Unterdessen spitzte sich die Lage in der Mandschurai zu. Verhandlungen waren dringend erforderlich. Zum ersten Mal schickte Peking seine Delegation in die Grenzgebiete, die nicht unter seiner Kontrolle standen. Diese hatte nur teilweise diplomatischen Charakter. Sie wurde von einer 15.000 Mann starken Armee begleitet.  

Der Machtfaktor spielte bei der Unterzeichnung des Vertrags zugunsten Chinas eine entscheidende Rolle: Die Verhandlungen wurden während der Belagerung von Nertschinsk geführt. Russland verlor seine wichtigste Stellung am Amur - die Festung Albasin - und bis 1858 die Äußere Mandschurai. 

Der Vertrag von Nertschinsk, der unter ungleichen Bedingungen unterzeichnet wurde, war rechtlich nicht einwandfrei.

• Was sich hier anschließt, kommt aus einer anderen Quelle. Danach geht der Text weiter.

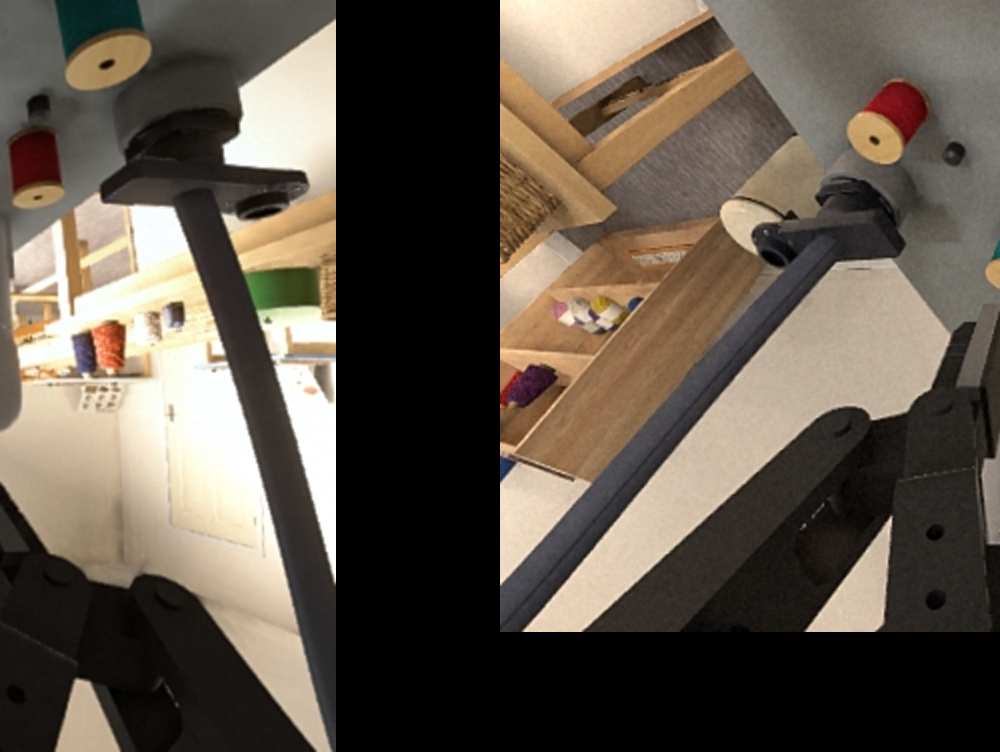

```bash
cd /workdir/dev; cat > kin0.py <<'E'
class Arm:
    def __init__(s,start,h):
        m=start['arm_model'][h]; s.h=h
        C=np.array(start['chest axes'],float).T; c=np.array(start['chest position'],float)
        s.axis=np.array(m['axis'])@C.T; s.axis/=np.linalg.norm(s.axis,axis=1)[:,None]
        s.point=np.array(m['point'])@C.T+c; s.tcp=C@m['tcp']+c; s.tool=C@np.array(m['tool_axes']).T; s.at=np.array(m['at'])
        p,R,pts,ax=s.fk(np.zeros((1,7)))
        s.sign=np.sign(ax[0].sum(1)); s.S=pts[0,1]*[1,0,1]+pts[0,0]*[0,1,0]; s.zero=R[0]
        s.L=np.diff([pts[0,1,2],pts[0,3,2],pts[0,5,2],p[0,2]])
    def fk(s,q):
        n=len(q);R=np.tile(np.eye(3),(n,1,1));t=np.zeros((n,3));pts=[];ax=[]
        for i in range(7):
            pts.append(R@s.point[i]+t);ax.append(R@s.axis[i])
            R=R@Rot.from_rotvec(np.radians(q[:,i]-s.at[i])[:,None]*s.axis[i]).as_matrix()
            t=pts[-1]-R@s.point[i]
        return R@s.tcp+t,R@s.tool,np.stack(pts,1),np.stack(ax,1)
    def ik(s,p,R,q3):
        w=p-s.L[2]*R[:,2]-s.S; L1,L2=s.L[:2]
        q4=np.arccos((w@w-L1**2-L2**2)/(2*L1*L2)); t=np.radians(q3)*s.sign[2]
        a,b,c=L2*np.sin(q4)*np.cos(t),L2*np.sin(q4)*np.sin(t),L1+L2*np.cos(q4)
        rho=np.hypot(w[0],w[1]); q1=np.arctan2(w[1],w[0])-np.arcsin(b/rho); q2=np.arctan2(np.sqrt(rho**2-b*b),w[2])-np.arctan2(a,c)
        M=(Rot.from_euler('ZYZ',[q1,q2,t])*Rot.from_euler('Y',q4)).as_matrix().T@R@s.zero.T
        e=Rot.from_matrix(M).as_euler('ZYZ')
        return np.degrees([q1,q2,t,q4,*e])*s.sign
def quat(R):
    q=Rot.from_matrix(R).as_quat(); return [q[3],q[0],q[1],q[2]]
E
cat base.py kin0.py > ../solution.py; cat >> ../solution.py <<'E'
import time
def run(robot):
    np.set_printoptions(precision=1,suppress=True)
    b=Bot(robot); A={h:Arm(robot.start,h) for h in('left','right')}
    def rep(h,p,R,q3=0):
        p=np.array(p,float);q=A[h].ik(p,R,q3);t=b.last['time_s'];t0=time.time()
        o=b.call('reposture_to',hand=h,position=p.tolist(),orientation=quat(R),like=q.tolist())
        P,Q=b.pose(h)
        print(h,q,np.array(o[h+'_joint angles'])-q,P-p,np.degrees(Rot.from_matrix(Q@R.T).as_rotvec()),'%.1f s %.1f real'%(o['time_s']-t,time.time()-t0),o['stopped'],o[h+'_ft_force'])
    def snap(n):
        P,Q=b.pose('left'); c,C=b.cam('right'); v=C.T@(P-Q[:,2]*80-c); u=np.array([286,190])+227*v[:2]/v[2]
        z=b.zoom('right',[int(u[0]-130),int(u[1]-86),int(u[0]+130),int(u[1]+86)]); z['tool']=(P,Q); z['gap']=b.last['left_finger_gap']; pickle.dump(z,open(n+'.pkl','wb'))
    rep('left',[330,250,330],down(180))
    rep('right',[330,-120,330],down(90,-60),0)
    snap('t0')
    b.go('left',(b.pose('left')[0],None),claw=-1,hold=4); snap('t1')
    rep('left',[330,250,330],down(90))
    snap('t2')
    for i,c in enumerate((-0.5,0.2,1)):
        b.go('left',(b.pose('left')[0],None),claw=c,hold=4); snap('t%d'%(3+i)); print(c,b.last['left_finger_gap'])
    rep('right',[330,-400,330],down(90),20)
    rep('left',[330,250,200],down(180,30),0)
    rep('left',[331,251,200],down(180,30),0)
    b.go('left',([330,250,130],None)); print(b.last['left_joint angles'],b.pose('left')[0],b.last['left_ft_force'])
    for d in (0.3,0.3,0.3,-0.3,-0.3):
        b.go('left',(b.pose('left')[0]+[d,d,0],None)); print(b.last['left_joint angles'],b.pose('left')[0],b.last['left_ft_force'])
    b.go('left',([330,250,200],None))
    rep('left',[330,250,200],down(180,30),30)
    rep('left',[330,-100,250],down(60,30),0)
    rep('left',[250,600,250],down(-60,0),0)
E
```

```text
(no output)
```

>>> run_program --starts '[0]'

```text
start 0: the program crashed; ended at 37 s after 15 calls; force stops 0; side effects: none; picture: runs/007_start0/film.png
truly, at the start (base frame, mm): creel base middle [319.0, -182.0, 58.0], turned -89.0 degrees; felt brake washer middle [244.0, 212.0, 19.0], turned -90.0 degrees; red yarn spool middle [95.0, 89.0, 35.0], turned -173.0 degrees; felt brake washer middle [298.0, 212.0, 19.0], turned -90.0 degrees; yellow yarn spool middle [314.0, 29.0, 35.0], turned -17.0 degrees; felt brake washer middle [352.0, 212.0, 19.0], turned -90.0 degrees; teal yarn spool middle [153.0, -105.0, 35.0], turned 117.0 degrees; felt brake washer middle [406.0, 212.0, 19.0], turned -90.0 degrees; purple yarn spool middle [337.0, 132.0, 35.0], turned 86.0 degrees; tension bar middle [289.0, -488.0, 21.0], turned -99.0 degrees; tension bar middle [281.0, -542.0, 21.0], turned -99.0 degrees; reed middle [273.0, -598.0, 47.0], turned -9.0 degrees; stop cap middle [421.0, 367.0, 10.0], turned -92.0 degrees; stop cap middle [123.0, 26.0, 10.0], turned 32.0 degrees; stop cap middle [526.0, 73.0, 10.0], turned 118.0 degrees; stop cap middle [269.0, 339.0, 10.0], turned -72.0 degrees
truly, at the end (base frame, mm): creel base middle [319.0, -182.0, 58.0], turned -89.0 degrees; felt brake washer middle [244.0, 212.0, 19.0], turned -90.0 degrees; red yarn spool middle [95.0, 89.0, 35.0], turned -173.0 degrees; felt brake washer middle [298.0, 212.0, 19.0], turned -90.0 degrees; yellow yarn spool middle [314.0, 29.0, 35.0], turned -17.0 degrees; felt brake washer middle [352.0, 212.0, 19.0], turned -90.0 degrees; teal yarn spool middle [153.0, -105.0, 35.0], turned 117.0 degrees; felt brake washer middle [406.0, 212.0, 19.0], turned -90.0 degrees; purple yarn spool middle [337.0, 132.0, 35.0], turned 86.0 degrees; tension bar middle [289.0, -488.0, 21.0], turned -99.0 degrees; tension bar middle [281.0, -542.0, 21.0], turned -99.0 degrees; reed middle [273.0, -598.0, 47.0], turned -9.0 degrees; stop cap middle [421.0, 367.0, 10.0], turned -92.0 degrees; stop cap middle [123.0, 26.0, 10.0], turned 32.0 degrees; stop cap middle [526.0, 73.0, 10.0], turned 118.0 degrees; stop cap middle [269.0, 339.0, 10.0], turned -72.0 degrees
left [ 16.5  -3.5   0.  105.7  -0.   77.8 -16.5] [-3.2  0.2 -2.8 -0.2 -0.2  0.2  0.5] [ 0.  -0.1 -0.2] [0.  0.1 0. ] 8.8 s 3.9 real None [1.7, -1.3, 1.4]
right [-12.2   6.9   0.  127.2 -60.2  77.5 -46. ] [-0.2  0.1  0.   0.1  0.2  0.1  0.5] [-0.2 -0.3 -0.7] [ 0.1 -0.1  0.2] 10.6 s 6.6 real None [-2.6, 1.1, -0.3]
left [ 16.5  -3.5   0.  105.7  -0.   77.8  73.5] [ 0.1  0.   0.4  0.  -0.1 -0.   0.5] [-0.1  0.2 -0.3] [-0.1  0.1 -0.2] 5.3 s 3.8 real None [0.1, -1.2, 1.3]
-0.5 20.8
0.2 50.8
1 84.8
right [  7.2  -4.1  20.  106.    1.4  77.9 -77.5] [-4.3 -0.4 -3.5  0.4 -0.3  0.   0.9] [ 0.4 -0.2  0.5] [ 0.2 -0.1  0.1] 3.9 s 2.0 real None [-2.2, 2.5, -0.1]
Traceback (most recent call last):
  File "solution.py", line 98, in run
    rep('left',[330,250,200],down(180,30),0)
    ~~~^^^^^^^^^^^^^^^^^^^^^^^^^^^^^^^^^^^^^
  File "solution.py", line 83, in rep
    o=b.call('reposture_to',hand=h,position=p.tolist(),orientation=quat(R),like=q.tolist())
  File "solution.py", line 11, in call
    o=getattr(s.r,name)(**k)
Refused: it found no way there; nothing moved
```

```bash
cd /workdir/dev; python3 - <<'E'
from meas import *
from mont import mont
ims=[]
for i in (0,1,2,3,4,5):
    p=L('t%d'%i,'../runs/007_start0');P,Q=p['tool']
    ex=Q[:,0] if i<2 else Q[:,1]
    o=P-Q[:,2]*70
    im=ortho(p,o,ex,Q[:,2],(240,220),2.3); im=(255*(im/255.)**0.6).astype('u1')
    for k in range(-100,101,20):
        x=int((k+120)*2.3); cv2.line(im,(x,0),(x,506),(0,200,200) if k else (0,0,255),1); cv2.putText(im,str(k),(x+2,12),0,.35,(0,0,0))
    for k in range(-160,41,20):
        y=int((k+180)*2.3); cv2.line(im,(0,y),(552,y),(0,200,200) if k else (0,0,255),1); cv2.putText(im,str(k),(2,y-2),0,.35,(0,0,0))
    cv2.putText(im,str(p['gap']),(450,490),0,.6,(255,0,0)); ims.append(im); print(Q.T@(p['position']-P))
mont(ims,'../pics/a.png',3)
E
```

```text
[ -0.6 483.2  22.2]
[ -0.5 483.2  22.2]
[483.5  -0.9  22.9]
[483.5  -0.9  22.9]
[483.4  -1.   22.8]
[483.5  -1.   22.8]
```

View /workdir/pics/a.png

Dank ihm entwickelte sich jedoch der Handel, und Peter I. errichtete sogar ein staatliches Monopol auf den „Chinahandel“. Nur staatliche und nur russische Karawanen durften die Grenzen überqueren. 

Der Vertrag von Nertschinsk - und später die wachsende Macht Russlands auf der Weltbühne unter Peter dem Großen - festigten außerdem den Status Russlands als Partner und nicht als Vasall in der chinesischen Außenpolitik.